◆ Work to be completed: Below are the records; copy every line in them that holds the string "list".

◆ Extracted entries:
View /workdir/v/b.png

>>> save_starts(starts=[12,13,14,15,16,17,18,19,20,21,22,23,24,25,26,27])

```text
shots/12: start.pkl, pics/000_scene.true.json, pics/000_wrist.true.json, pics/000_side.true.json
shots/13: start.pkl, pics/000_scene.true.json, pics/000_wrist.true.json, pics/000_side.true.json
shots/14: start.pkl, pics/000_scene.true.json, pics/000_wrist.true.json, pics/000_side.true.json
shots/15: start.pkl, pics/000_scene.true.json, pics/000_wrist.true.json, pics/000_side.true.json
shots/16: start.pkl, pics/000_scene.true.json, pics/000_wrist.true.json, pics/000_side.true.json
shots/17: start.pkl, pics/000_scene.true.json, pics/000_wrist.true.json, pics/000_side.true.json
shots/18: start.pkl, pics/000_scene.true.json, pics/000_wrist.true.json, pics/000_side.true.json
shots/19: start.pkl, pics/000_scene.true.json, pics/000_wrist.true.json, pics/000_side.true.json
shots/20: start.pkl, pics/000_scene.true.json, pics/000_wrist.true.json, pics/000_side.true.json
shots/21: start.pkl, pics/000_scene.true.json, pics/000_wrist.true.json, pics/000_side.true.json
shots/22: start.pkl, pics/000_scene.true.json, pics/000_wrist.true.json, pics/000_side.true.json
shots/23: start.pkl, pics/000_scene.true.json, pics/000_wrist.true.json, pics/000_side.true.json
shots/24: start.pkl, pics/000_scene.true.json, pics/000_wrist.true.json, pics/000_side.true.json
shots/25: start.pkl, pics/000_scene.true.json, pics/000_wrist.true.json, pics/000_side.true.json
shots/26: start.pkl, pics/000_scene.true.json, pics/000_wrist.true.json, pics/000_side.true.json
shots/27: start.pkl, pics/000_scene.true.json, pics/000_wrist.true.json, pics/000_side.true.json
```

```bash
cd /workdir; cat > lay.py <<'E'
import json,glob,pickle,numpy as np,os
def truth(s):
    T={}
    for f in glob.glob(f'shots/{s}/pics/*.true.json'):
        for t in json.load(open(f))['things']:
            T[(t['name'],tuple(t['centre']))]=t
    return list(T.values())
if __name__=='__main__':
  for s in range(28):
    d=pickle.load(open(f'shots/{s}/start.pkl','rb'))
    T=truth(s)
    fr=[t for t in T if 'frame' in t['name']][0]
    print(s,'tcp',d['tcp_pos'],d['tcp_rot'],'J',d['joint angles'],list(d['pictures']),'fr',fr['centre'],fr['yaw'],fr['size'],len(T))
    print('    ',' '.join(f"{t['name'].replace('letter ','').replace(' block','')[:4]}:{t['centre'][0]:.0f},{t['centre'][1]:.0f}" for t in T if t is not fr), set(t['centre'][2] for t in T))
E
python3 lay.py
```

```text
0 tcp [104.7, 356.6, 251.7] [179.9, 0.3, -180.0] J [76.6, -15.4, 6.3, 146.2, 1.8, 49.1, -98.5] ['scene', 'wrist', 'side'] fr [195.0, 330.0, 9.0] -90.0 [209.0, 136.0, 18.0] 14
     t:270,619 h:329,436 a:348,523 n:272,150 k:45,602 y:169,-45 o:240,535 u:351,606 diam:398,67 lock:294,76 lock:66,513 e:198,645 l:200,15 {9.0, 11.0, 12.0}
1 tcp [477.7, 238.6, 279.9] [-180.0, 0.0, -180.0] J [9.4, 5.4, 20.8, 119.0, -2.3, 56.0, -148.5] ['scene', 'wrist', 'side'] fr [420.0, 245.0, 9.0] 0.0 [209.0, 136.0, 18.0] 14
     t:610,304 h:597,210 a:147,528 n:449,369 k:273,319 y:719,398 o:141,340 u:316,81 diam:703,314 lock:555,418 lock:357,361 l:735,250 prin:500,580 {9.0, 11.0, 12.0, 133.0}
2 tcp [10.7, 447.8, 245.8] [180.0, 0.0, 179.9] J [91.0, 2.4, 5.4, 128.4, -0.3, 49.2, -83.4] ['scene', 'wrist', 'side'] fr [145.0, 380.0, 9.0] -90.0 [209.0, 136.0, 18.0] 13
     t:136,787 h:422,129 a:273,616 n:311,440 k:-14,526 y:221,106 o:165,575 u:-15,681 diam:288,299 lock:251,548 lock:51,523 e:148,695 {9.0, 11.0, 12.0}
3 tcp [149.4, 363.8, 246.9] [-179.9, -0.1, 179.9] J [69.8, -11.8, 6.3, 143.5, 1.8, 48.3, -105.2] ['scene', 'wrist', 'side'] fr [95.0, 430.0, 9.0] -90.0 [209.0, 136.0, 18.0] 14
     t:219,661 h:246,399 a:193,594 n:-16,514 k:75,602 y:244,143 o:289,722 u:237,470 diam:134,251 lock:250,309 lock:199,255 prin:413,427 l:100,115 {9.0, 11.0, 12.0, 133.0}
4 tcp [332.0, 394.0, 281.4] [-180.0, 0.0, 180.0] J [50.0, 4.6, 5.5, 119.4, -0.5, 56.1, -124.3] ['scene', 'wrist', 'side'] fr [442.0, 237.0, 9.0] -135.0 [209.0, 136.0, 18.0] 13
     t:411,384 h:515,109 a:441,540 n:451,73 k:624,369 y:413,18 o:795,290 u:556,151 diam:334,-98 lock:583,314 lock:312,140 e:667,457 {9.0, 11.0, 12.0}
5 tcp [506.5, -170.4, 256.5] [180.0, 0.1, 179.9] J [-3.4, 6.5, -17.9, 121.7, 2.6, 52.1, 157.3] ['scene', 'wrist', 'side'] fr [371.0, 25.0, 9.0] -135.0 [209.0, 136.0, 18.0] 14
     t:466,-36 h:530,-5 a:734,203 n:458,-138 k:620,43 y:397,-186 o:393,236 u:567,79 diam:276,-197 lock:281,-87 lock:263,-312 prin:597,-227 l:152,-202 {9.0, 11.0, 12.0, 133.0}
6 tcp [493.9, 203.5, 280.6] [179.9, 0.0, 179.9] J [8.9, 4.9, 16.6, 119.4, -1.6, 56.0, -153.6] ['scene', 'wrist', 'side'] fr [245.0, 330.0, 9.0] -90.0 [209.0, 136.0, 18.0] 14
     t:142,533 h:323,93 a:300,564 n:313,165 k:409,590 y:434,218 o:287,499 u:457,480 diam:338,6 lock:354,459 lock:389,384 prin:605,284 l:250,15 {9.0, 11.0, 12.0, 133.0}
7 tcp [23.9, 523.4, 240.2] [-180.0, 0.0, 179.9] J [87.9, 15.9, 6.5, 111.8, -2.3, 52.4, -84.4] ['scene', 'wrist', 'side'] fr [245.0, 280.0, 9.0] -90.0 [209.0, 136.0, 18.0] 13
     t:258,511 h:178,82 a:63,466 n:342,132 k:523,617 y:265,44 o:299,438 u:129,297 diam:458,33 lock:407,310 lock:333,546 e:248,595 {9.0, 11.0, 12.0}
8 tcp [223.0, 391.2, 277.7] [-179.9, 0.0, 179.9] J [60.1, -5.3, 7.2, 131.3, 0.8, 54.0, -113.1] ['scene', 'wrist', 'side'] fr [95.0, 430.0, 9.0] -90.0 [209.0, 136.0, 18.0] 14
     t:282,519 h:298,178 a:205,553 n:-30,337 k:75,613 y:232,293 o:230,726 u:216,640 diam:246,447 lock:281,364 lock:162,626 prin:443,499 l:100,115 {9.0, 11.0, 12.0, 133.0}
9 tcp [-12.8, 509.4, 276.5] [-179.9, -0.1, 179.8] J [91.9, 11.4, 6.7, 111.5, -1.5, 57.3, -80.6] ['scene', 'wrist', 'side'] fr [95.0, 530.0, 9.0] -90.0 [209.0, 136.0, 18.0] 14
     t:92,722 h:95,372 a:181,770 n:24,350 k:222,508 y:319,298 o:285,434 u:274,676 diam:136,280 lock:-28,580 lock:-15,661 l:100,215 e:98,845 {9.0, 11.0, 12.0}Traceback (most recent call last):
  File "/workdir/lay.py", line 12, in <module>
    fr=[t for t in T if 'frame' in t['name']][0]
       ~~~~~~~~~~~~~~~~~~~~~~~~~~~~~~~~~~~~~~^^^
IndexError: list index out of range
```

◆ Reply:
    return list(T.values())
    print(s,'tcp',d['tcp_pos'],d['tcp_rot'],'J',d['joint angles'],list(d['pictures']),'fr',fr['centre'],fr['yaw'],fr['size'],len(T))
IndexError: list index out of range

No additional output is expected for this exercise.